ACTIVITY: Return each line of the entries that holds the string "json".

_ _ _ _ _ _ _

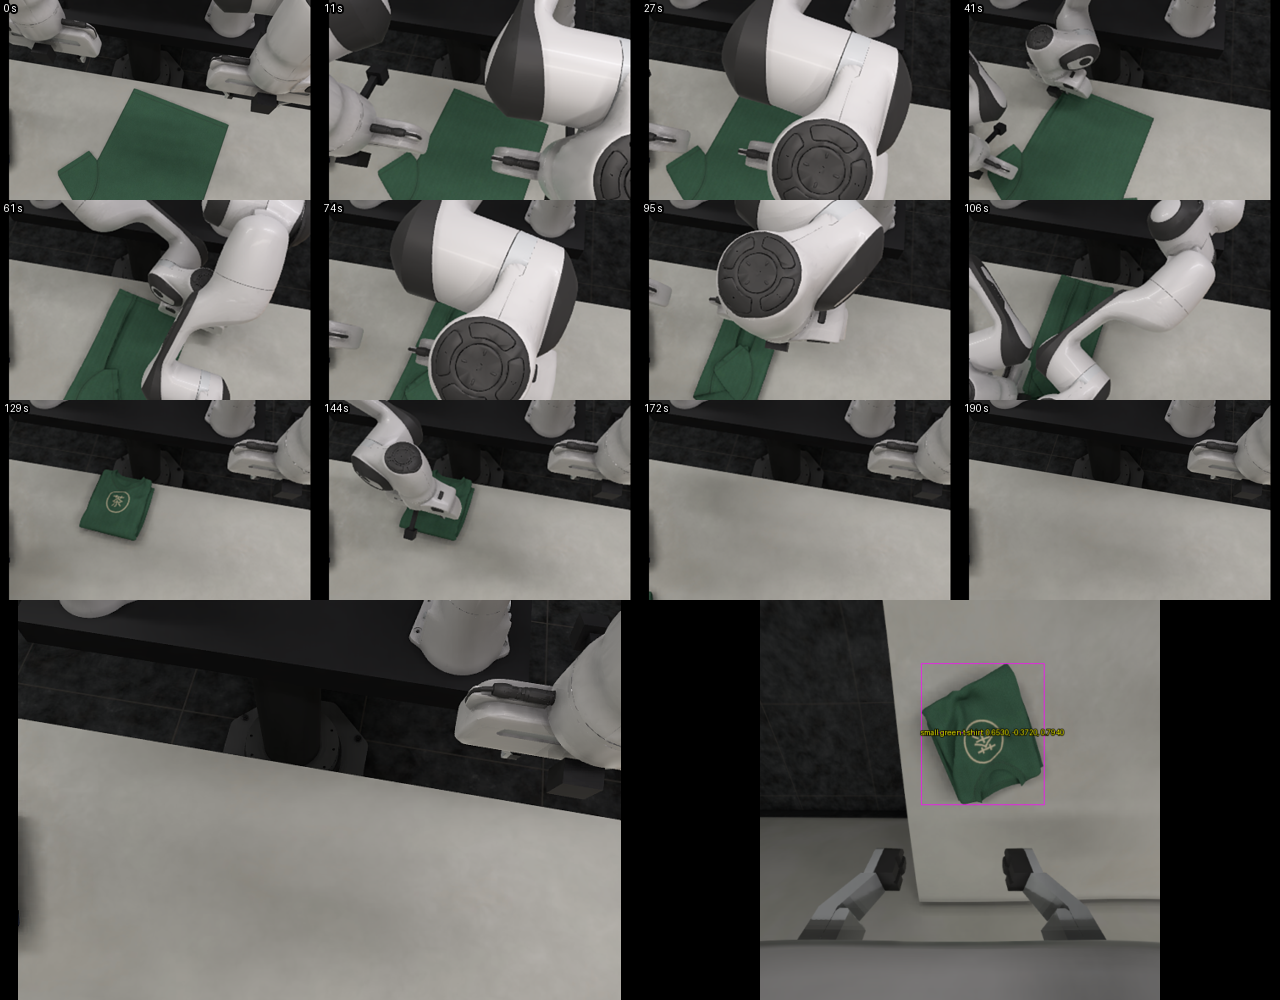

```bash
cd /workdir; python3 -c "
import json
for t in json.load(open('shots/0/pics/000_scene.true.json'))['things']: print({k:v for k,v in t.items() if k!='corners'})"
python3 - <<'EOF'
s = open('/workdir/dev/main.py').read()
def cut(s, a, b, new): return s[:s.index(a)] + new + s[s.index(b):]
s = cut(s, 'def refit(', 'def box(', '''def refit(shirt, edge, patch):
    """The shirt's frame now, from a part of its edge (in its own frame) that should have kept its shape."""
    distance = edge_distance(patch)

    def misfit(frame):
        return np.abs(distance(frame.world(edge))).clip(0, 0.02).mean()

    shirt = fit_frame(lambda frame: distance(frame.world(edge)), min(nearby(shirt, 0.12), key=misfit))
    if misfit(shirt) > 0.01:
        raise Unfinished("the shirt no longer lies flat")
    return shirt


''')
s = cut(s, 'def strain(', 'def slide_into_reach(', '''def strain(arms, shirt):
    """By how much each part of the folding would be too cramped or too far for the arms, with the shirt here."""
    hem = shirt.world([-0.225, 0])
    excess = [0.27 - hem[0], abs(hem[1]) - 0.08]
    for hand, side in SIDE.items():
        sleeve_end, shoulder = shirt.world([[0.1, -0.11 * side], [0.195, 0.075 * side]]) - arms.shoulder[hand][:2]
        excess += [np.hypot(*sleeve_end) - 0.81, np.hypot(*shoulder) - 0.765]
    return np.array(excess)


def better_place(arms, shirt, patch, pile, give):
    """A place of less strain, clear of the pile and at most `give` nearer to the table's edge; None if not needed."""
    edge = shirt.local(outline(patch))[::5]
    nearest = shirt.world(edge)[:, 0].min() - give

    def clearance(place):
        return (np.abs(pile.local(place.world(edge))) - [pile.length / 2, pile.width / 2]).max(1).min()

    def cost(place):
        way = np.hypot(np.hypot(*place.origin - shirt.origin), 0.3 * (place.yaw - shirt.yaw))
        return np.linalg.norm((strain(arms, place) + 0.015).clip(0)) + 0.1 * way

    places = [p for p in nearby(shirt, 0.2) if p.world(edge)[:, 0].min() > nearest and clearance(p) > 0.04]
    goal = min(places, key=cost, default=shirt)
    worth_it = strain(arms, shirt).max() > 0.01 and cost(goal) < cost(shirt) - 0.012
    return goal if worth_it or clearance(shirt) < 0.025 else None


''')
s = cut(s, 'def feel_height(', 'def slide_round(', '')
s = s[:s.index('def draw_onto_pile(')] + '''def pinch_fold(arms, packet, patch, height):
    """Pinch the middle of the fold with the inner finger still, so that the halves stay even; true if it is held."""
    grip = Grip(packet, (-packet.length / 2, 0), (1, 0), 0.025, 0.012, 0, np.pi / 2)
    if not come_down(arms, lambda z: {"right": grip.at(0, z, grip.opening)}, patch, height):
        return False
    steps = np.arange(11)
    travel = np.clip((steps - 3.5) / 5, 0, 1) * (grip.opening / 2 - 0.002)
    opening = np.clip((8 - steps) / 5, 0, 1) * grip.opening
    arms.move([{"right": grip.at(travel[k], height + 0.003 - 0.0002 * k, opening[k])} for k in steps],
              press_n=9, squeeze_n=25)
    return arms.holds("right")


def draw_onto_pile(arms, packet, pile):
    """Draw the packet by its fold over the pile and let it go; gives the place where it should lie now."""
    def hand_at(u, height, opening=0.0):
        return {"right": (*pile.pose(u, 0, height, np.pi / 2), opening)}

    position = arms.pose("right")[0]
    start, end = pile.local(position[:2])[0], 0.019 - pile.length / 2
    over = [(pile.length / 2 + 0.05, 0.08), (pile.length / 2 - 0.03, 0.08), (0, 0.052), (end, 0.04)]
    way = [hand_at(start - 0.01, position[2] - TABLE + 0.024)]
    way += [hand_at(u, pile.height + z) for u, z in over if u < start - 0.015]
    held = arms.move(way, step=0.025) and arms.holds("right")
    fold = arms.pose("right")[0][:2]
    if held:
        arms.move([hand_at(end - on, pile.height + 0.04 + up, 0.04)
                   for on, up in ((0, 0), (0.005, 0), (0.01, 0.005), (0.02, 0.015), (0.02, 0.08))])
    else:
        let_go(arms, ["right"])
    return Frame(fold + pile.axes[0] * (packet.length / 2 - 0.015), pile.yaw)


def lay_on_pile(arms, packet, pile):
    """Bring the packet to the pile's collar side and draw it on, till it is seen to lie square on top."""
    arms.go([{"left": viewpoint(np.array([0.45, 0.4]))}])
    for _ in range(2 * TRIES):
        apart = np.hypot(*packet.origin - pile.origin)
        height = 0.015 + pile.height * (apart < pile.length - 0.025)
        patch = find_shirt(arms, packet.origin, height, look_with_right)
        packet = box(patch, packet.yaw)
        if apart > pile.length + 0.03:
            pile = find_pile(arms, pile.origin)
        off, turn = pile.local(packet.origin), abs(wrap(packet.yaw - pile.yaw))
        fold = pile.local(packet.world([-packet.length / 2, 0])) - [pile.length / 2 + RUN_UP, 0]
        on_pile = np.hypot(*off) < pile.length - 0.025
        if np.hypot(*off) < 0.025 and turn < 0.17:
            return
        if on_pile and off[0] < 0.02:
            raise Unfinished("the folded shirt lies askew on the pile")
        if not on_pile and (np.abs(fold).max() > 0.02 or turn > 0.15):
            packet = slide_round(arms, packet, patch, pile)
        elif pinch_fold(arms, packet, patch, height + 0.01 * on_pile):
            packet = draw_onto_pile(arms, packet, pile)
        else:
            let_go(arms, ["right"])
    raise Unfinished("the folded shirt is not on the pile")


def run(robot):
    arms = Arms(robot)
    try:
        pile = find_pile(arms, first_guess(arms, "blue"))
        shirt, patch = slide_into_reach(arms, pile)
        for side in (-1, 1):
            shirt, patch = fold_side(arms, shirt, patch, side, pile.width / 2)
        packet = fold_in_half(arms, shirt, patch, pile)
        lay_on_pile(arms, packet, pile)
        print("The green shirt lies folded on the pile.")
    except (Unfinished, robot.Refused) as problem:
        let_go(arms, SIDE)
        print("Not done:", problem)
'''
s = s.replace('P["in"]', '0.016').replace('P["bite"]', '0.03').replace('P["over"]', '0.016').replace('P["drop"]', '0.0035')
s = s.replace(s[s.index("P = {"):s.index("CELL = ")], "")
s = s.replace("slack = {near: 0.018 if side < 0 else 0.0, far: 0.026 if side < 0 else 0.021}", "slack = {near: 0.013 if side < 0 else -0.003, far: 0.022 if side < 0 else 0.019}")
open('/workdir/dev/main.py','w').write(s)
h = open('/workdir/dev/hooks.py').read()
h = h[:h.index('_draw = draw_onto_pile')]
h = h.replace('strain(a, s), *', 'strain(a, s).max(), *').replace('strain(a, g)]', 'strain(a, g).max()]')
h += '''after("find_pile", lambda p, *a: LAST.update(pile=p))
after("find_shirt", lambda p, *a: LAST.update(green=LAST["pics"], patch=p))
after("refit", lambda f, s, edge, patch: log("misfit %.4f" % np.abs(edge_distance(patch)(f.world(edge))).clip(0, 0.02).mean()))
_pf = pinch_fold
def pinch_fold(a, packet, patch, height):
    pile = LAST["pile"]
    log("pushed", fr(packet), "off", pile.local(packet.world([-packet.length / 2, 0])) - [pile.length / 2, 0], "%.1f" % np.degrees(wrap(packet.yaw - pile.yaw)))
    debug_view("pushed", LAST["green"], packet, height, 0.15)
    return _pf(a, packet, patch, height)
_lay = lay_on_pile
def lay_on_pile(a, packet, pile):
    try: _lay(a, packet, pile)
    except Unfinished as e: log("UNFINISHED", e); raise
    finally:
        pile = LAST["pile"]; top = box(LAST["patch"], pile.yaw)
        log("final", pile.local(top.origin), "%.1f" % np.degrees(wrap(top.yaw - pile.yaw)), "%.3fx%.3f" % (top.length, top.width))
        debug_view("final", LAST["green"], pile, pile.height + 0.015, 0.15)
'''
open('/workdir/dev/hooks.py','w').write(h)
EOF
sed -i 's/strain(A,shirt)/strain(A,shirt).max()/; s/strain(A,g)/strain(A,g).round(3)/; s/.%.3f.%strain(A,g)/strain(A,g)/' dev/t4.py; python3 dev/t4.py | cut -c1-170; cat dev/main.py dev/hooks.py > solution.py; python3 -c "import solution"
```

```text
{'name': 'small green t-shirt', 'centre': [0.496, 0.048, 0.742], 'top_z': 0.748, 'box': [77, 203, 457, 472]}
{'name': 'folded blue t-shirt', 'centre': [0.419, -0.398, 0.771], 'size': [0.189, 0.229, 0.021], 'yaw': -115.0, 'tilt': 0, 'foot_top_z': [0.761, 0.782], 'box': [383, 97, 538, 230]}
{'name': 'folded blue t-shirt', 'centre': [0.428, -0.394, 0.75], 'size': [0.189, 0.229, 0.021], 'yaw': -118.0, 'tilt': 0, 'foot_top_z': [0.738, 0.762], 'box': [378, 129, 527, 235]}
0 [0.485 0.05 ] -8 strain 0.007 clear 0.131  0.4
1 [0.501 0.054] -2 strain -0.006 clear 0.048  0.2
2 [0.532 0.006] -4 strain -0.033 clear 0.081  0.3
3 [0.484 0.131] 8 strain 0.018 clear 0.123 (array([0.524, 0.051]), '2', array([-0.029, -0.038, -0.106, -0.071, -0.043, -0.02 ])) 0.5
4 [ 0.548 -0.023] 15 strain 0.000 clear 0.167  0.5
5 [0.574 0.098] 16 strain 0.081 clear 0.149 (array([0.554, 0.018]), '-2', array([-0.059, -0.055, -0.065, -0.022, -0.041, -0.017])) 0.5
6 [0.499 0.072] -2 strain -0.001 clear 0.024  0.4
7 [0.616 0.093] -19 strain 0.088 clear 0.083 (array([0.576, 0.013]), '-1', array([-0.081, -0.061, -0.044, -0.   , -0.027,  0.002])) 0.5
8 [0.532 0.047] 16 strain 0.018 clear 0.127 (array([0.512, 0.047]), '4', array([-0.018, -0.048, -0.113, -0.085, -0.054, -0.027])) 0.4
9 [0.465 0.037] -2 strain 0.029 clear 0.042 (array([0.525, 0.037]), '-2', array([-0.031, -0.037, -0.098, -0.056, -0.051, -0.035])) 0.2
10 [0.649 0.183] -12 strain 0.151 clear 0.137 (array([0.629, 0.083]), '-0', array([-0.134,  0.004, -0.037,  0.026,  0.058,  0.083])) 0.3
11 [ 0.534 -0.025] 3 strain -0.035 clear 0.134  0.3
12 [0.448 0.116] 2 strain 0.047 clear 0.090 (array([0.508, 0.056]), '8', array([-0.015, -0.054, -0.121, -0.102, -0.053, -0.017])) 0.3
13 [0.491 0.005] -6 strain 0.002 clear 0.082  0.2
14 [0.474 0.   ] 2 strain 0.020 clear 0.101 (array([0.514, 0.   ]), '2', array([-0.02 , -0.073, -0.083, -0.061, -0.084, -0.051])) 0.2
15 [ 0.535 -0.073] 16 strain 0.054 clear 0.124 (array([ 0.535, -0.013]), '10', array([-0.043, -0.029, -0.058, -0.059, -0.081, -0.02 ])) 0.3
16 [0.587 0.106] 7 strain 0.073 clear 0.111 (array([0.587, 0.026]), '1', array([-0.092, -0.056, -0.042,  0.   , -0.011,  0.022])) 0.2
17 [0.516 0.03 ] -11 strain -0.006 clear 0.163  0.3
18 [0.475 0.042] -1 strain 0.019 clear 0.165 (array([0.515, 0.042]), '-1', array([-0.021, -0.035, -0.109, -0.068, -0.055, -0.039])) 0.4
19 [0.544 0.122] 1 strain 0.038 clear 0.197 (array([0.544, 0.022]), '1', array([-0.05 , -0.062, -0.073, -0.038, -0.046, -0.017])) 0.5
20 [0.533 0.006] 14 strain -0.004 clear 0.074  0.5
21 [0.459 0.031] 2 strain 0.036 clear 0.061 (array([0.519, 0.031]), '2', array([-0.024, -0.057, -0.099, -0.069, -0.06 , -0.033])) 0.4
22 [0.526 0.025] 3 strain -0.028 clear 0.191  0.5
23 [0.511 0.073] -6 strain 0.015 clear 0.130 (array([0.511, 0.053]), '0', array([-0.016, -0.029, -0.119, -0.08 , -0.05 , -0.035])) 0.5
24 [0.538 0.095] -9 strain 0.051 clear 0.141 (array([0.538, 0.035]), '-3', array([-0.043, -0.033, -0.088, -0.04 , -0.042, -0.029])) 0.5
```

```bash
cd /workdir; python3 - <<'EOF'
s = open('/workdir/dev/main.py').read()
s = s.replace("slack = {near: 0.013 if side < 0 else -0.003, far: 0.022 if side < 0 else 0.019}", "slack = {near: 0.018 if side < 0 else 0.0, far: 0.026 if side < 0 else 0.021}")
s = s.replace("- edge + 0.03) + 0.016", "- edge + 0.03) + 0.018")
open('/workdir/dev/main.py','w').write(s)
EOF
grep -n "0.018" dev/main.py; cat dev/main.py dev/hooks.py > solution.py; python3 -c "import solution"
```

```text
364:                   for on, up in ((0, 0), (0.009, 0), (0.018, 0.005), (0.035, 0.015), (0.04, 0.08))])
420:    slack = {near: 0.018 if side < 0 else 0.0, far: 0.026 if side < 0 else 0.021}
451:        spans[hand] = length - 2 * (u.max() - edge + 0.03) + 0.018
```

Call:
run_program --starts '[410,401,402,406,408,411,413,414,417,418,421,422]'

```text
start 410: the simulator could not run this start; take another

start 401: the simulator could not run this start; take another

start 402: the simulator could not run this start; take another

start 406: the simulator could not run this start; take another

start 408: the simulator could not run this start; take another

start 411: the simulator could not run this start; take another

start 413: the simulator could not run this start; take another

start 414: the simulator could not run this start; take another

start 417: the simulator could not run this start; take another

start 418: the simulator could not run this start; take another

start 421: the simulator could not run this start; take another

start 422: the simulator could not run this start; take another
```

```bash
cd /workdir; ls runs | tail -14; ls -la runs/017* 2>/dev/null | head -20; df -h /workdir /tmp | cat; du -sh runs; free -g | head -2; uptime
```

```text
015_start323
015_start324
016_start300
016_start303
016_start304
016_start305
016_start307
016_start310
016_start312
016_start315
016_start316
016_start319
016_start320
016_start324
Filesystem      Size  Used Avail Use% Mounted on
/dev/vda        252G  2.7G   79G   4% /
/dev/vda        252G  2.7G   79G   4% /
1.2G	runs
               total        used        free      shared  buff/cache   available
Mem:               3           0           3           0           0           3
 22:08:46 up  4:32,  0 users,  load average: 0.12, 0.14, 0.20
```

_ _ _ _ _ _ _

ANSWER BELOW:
import json
for t in json.load(open('shots/0/pics/000_scene.true.json'))['things']: print({k:v for k,v in t.items() if k!='corners'})"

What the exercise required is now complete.